Je ravale mes pensées sombres et feins l’enjouement pour le consoler :

Où vas-tu ?

Nulle part… Où veux-tu que j’aille ?

Veux-tu me dire ce que tu as ?

Mais rien ! réplique-t-il d’une voix agacée.

Allons, allons, lui dis-je en capitulant le premier. Pourquoi aurions-nous honte l’un de l’autre ? Nous en sommes tous là…

Eh bien, oui ! avoue-t-il. Depuis cinq jours je n’ai pas de lettres de chez moi. Alors…

Je le prends par le bras. Sans un mot, nous nous acheminons vers l’autre bout du camp. La pluie a cessé. Le vent se lève de nouveau. Il fait froid. De loin, le chef de notre baraque nous fait de grands signes.

Je lève la voix :

Qu’y a-t-il ?

Du courrier pour vous ! crie-t-il à toute volée.
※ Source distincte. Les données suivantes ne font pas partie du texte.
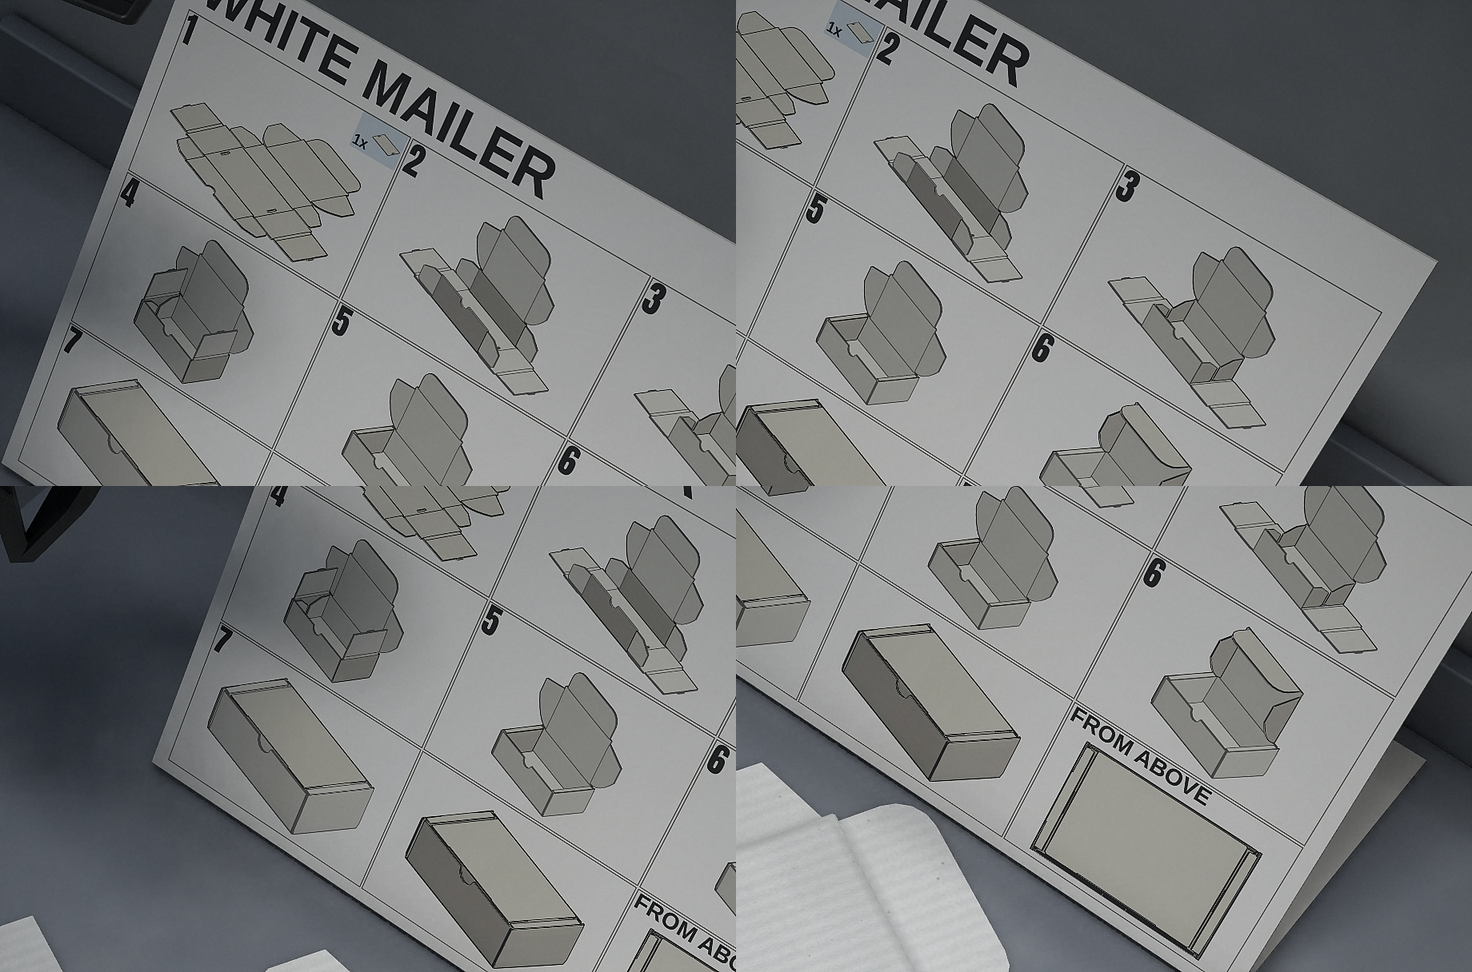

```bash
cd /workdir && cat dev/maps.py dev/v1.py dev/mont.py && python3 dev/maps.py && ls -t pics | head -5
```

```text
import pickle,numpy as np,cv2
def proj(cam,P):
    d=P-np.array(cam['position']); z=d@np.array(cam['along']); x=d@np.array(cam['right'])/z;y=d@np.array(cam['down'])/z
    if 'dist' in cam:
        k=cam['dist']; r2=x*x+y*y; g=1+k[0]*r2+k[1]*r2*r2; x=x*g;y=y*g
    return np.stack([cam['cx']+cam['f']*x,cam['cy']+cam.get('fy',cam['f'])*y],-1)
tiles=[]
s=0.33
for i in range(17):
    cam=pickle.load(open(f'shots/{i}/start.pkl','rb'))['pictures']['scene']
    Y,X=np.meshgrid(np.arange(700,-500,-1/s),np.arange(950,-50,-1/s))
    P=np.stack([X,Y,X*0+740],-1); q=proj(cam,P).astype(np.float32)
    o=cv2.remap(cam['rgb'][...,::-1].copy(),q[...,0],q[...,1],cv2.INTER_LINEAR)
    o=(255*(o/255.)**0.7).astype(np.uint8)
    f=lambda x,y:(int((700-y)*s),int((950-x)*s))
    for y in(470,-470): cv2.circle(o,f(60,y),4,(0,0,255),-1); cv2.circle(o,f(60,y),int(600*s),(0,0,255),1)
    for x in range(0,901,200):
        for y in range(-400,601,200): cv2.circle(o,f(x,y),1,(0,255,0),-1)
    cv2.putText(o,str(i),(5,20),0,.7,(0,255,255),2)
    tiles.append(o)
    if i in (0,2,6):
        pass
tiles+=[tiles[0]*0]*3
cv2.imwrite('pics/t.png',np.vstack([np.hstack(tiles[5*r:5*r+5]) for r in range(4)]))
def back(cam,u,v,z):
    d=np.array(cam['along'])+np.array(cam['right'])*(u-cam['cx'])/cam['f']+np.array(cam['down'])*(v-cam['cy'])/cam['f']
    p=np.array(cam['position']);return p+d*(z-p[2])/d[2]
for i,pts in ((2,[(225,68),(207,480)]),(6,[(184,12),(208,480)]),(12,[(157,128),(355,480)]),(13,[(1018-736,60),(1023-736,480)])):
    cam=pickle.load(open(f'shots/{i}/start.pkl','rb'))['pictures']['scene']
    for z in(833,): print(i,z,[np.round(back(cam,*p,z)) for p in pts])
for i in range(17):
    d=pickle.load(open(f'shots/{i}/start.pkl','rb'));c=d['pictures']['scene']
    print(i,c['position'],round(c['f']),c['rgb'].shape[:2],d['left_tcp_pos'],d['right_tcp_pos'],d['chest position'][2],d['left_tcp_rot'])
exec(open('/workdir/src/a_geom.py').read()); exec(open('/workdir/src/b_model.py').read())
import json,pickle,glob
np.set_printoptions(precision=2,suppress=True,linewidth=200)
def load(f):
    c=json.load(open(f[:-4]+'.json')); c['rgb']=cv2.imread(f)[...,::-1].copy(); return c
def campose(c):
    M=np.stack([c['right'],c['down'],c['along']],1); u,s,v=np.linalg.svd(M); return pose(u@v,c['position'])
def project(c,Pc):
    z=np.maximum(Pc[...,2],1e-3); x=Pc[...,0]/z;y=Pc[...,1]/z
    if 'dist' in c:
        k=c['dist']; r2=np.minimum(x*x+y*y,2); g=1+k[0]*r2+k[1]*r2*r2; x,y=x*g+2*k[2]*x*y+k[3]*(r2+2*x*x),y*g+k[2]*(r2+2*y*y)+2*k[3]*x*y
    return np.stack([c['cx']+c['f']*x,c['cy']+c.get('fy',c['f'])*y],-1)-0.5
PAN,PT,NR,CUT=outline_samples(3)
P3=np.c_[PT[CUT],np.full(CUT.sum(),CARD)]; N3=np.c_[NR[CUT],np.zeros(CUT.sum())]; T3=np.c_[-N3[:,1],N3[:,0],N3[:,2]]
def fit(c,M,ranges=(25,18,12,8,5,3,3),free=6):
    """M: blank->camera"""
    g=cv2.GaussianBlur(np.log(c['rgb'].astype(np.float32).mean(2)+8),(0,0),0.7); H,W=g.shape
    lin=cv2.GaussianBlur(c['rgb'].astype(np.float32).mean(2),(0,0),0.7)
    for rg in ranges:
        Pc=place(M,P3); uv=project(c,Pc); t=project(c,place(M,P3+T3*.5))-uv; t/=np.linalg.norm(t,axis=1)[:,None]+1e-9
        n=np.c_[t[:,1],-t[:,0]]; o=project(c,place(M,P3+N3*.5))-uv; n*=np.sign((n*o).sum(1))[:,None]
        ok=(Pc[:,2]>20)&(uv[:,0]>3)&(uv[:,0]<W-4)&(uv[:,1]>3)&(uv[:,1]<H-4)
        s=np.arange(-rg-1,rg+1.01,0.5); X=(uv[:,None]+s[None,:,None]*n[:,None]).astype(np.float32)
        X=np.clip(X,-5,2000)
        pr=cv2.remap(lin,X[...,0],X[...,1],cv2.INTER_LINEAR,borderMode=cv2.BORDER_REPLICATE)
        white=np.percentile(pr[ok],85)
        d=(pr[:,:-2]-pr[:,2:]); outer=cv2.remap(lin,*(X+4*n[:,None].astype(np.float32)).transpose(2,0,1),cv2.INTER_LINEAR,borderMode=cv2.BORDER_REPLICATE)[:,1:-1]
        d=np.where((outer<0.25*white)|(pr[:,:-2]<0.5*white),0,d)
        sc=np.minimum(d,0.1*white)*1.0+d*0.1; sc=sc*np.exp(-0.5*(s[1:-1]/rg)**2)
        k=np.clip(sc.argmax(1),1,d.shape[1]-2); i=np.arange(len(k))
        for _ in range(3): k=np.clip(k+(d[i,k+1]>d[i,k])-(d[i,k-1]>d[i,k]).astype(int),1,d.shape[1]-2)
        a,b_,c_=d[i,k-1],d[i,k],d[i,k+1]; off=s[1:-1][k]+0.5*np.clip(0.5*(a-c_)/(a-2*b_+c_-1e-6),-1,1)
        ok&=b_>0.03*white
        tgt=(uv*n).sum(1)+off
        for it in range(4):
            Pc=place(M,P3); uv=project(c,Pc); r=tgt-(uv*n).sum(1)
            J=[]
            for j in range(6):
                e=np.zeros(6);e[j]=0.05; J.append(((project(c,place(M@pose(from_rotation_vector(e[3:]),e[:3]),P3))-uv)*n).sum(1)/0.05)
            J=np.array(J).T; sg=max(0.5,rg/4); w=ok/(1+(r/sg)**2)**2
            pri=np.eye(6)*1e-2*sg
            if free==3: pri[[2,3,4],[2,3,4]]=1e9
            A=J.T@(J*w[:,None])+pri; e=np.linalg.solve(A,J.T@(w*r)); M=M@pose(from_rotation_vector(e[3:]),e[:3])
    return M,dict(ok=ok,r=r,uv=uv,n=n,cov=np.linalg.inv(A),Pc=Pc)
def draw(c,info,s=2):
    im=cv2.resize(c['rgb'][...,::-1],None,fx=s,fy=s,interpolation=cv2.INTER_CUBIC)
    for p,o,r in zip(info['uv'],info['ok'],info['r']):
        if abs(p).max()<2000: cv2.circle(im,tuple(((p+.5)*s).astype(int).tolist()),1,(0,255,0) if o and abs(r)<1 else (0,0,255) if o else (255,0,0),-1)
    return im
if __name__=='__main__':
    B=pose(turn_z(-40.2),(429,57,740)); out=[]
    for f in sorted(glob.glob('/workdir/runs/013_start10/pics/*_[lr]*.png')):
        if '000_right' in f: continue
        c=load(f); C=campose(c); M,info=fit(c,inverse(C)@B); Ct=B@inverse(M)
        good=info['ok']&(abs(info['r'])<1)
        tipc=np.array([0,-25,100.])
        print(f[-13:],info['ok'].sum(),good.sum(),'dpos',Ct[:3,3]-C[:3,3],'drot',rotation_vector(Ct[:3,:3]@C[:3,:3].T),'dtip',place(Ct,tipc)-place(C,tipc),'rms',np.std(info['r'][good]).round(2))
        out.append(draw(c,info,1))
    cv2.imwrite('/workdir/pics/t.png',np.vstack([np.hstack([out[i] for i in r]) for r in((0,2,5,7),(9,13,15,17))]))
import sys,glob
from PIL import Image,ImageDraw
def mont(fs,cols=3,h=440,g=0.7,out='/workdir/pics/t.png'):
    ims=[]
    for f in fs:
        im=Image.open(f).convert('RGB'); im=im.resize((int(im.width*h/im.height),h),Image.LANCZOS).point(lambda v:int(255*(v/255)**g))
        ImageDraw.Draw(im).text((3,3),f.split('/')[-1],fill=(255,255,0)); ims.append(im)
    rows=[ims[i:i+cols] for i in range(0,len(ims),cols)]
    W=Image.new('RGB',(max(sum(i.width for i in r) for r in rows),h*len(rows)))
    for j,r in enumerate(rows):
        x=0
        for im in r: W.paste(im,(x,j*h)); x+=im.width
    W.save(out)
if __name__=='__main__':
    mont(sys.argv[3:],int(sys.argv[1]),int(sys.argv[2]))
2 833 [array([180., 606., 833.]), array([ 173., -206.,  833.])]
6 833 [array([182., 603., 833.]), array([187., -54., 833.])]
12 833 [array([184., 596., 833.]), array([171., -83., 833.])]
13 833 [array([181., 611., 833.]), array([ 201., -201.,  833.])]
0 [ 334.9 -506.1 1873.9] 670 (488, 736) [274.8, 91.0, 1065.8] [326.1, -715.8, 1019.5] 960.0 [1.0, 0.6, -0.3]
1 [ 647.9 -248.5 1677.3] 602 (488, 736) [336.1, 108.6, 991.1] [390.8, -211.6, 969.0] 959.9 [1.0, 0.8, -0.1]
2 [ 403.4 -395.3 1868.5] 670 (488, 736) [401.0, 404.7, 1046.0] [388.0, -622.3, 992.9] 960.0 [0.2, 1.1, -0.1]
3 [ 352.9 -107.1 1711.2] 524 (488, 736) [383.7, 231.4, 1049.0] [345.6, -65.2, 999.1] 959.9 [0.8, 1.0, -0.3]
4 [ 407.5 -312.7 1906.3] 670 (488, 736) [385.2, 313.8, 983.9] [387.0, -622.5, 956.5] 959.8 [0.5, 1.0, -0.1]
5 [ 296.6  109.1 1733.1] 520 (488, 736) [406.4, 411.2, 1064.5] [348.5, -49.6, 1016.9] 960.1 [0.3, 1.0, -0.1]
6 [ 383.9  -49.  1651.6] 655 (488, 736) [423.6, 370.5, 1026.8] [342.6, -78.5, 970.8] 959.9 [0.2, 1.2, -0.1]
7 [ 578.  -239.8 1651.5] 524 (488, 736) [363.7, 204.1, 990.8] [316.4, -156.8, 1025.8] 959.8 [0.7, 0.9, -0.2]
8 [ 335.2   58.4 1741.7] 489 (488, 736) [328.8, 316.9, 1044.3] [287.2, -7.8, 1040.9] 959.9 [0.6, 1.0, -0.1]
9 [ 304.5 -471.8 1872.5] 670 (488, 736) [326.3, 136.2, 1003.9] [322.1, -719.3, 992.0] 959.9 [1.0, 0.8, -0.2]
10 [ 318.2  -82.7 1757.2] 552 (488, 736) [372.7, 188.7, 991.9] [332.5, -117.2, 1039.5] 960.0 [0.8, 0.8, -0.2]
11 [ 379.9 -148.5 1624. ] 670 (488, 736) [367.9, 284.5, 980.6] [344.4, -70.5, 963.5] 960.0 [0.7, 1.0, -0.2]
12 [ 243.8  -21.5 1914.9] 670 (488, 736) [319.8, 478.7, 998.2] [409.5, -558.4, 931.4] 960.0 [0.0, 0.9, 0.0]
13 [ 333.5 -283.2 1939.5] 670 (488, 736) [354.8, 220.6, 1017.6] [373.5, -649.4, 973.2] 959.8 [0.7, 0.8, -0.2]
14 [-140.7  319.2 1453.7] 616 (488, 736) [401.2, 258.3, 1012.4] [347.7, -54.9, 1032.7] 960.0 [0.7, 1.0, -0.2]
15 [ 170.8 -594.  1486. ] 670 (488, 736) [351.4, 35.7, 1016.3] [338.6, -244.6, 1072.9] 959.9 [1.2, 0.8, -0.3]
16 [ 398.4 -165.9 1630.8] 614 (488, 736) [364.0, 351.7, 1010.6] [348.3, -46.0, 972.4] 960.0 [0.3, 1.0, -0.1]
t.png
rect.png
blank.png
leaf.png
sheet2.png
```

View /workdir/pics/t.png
Mon ami et moi nous mettons à courir. C’est vrai ! Il y a deux lettres pour lui et trois pour moi.

Quelques secondes plus tard, l’un après l’autre, nous déployons fébrilement les feuilles de papier.

J’entends un rire mêlé d’un sanglot. C’est mon copain qui rit et pleure à la fois.

Sa lettre était du 28, m’explique-t-il, mais elle a été retardée… C’est pour cela que…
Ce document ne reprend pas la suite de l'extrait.